Location: In the hot spot!
3,389 posts, read 4,759,289 times
Reputation: 3186
Quote:
Originally Posted by THX 1138 View Post
I think most comparisons are made with Southern California and South Florida, mainly based on the weather late October'ish till April'ish. Also the lifestyle, beach, palm trees and etc., though very totally different it's one thing in common you will not see anyplace else in the USA since both states are coastal.

The biggest difference compared to the SF Bay Area and I would also toss in LA is the amount of high quality jobs in Tech, that alone blows the entire state of Florida out of the water, not only that salaries, start-ups and VC Firms.

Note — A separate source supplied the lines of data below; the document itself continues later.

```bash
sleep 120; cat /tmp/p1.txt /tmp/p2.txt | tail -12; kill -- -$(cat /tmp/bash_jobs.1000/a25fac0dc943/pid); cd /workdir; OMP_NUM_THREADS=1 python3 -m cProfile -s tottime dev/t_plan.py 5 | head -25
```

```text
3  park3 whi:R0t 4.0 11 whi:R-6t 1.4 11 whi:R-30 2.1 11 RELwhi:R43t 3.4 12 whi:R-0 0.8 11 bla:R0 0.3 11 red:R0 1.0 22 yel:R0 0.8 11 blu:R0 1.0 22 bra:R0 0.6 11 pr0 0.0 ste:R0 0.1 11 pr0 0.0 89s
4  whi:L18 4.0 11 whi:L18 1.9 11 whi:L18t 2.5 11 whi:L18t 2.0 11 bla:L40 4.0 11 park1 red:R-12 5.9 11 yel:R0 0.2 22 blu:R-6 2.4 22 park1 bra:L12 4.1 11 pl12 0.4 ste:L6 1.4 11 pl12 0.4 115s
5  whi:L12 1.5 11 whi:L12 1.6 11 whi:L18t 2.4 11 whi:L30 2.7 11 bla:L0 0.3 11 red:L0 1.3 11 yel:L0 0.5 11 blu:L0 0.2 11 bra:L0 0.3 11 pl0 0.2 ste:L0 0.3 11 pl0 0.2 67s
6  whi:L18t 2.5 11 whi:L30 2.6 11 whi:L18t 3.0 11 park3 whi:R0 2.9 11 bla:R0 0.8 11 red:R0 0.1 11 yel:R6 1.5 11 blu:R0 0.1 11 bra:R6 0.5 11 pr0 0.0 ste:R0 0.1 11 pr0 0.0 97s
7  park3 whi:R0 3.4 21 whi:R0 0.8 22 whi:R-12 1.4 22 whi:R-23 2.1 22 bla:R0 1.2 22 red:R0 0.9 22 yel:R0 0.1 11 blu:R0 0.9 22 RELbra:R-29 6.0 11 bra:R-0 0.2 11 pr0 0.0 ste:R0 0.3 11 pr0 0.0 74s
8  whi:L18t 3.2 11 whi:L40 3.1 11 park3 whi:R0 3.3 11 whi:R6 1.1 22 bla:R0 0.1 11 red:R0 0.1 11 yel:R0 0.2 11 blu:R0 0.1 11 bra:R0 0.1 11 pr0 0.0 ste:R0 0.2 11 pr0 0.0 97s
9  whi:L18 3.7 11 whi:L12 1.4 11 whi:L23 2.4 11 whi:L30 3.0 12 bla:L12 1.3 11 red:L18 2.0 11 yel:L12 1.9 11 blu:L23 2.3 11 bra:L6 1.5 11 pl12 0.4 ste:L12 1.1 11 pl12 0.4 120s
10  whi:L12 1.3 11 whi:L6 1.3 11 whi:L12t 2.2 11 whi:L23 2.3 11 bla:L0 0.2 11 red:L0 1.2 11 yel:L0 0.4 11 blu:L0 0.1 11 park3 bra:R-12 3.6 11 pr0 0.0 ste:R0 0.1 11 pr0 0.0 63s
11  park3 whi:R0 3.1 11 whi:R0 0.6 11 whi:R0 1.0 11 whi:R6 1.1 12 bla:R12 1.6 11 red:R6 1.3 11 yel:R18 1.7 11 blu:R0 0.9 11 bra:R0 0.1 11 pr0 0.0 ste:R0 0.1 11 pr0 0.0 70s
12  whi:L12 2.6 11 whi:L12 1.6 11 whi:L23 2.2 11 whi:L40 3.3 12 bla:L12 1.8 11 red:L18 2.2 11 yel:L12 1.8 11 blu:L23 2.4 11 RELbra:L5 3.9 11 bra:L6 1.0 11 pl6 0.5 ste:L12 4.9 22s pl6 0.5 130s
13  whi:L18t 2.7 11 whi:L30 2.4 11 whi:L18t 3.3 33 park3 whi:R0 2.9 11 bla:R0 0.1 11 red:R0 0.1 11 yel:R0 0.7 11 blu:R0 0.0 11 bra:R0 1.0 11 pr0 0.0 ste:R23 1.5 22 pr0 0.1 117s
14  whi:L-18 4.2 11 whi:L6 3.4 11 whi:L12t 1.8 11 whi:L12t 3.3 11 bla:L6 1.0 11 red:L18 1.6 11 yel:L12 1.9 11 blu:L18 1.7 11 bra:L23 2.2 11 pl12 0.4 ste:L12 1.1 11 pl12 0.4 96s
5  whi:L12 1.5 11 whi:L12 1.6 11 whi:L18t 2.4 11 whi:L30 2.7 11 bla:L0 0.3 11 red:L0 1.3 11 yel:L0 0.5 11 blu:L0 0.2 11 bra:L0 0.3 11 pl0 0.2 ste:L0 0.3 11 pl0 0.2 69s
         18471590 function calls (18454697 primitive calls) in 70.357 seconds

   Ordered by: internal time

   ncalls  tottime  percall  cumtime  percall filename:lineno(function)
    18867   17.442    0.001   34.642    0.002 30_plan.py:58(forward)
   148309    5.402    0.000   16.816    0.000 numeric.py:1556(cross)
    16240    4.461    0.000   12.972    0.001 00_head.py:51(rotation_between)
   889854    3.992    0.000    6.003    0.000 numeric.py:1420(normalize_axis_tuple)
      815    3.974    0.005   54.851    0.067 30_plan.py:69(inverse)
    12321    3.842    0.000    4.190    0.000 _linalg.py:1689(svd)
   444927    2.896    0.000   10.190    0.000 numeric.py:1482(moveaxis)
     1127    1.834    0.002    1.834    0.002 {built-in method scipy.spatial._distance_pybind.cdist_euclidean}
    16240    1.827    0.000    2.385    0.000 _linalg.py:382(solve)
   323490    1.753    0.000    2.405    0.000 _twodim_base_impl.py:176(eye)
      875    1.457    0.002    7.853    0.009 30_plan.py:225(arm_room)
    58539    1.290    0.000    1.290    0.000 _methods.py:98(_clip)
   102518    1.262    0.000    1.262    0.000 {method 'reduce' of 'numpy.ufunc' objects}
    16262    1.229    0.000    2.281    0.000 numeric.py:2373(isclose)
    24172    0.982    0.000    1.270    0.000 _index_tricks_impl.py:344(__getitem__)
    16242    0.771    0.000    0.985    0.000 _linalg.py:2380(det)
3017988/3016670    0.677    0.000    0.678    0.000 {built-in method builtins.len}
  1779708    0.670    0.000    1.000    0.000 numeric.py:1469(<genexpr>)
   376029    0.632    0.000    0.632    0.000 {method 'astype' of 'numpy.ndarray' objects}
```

People wise, both states have their fair share of commonalities, weirdos, transients, illegals and heavy Spanish influence. More Asians in California though.

Still feel that Florida takes the cake on the baby boomer and retiree population, especially this time of the year. Of all my trips to California and I have been to San Diego, LA and SF Bay Area often, more so SF Bay Area and I have never seen what I see here.
You're talking about baby boomers and retirees? Overall, or from what you've seen, does Florida seem "older" than California?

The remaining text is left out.